Ксения плотнее прижимается к матери. Мать и Дочь замирают в объятиях друг друга.

В коридоре открывается и захлопывается входная дверь. Ксения быстро ложится, Лора укрывает её одеялом.  Гасит свет, идёт из комнаты. На пороге на мгновение задерживается, хватается за сердце, тяжело переводит дыхание.
В темноте звучит голос Дубова.
- В этом склепе есть хоть кто-нибудь живой?
Лора с усилием формирует на своём лице улыбку, выходит из комнаты, закрывает за собой дверь.

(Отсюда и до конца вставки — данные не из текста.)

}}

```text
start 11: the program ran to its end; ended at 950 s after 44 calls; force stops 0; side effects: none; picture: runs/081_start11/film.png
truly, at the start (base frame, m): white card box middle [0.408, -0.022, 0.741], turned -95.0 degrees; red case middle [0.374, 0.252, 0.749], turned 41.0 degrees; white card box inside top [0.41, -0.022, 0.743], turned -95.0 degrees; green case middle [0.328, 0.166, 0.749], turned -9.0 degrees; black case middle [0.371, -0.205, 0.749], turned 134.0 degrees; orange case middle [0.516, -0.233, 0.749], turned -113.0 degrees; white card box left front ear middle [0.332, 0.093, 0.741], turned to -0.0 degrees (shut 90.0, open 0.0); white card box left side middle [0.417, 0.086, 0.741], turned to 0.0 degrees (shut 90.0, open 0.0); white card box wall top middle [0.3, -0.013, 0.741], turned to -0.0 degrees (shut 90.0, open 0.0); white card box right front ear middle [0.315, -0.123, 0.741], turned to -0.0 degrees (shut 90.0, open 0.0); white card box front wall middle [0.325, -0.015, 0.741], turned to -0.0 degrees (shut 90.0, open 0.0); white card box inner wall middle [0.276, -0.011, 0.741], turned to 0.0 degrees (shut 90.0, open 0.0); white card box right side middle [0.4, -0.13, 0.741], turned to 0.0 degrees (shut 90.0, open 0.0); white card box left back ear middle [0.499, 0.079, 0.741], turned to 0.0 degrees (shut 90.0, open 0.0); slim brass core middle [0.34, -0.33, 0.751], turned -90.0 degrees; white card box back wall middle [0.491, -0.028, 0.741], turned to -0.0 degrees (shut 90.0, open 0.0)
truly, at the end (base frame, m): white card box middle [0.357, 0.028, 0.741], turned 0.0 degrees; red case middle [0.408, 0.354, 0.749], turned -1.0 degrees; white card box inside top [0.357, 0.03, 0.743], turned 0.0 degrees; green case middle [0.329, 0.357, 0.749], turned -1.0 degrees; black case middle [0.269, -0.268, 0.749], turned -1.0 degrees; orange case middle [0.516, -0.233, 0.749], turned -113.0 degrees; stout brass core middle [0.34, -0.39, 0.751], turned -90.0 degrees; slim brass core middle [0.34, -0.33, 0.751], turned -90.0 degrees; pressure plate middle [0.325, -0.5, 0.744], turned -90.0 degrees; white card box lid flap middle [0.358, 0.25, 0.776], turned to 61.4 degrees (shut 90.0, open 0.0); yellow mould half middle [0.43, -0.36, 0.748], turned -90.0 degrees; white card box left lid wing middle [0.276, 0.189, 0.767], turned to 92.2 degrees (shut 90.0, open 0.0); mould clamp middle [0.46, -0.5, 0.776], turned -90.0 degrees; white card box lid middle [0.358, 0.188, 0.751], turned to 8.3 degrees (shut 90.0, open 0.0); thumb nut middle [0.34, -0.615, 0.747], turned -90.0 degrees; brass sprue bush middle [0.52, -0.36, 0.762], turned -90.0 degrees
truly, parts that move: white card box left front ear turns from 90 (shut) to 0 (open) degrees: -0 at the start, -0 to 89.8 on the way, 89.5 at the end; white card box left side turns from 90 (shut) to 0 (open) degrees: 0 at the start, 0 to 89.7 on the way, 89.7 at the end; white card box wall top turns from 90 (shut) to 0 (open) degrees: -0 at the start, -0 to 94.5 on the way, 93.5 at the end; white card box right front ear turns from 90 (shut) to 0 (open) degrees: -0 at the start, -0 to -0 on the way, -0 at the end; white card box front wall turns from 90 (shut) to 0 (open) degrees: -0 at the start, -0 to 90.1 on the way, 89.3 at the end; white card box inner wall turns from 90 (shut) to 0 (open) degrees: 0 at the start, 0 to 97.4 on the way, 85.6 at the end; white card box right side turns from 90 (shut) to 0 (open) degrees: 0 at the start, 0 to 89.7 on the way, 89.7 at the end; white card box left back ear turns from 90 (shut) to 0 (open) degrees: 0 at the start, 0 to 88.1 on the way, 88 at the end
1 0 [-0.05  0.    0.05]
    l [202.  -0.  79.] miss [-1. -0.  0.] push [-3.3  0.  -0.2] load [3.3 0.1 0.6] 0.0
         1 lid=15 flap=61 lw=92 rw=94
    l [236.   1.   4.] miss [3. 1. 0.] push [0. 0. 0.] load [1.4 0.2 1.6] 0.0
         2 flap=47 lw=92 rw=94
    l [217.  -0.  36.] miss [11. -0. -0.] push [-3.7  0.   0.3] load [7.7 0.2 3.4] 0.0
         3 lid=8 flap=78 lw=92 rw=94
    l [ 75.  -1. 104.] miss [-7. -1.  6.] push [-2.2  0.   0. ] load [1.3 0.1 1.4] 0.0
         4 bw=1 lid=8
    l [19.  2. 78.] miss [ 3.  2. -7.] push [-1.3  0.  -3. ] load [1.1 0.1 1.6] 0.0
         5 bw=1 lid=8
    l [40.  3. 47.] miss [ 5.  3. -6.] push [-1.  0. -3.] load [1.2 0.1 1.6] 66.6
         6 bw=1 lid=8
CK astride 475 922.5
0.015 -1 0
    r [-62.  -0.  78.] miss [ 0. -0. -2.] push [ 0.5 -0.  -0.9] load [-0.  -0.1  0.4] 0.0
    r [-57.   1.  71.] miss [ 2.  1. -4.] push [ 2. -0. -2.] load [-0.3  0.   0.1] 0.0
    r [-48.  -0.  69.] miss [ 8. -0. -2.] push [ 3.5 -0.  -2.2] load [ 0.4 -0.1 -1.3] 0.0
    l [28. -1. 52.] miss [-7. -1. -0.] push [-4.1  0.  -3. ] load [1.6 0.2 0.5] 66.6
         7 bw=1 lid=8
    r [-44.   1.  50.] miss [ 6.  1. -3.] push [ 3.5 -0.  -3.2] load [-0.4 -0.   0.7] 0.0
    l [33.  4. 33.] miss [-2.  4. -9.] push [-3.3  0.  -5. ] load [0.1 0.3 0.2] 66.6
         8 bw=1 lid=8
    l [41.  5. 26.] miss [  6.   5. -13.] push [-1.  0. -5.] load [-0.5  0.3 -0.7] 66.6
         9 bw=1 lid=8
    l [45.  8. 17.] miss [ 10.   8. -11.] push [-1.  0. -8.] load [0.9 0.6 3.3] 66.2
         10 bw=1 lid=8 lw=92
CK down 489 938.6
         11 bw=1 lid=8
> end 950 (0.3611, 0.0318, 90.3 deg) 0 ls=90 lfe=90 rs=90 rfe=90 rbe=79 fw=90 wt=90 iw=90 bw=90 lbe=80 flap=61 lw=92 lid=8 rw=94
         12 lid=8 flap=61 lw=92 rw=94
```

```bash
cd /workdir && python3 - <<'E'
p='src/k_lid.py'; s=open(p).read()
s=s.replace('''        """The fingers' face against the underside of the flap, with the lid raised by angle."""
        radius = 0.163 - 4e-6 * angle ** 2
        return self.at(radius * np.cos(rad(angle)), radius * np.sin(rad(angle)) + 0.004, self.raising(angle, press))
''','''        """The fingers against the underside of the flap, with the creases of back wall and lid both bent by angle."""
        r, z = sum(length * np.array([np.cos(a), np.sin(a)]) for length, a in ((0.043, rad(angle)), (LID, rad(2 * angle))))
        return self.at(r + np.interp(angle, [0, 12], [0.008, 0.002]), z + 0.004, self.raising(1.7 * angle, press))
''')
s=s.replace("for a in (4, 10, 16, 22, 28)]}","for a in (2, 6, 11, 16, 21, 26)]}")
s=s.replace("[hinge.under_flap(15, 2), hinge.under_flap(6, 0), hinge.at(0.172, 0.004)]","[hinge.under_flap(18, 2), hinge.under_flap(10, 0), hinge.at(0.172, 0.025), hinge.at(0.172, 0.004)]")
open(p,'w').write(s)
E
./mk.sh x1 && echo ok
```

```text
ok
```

Квартира Полтавцевой. Арсений в своей комнате. Свет погашен. Арсений не спит, ворочается с боку на бок. Где-то наверху, в его сознании эхом звучат слова Татьяны:
«То, что ты сделал, имеет вполне конкретное название! По отношению к посторонним это, может быть, и недоразумение, а по отношению ко мне – предательство!»
Арсений вздыхает, садится на кровати. В темноте нащупывает брюки, надевает их, идёт на кухню. Проходя мимо комнаты Полтавцевой, он слышит её приглушенный стон. Арсений тихонько стучит в дверь – ответа нет. Он стучит сильнее – ответа нет.
Арсений приоткрывает дверь.
- Тань, Таня! Это ты стонала?
Из темноты эхом доносится голос, хриплый и низкий.
- Подойди ко мне!
Арсений входит в комнату Полтавцевой, зажигает свет. На подушке –  её бледное, покрытое крупными каплями пота лицо. Намокшие волосы спутались. Глаза закрыты, вокруг глаз наметились тёмные круги. Искусанные, посиневшие губы дрожат, зубы стучат как в ознобе.
В уголках рта запеклась розоватая пена. Под одеялом угадывается сильно согнутое тело.
  Арсений кладёт ей руку на лоб.
- Что с тобой, девочка моя!
- Скорую… Вызови скорую. Я умираю…
Полтавцева поворачивается, из-под края одеяла показывается пятно крови. Арсений рывком откидывает одеяло. Полтавццева лежит, подтягивая колени к груди, руки обхватывают живот. Ночная рубашка, простыня, одеяло – всё в крови.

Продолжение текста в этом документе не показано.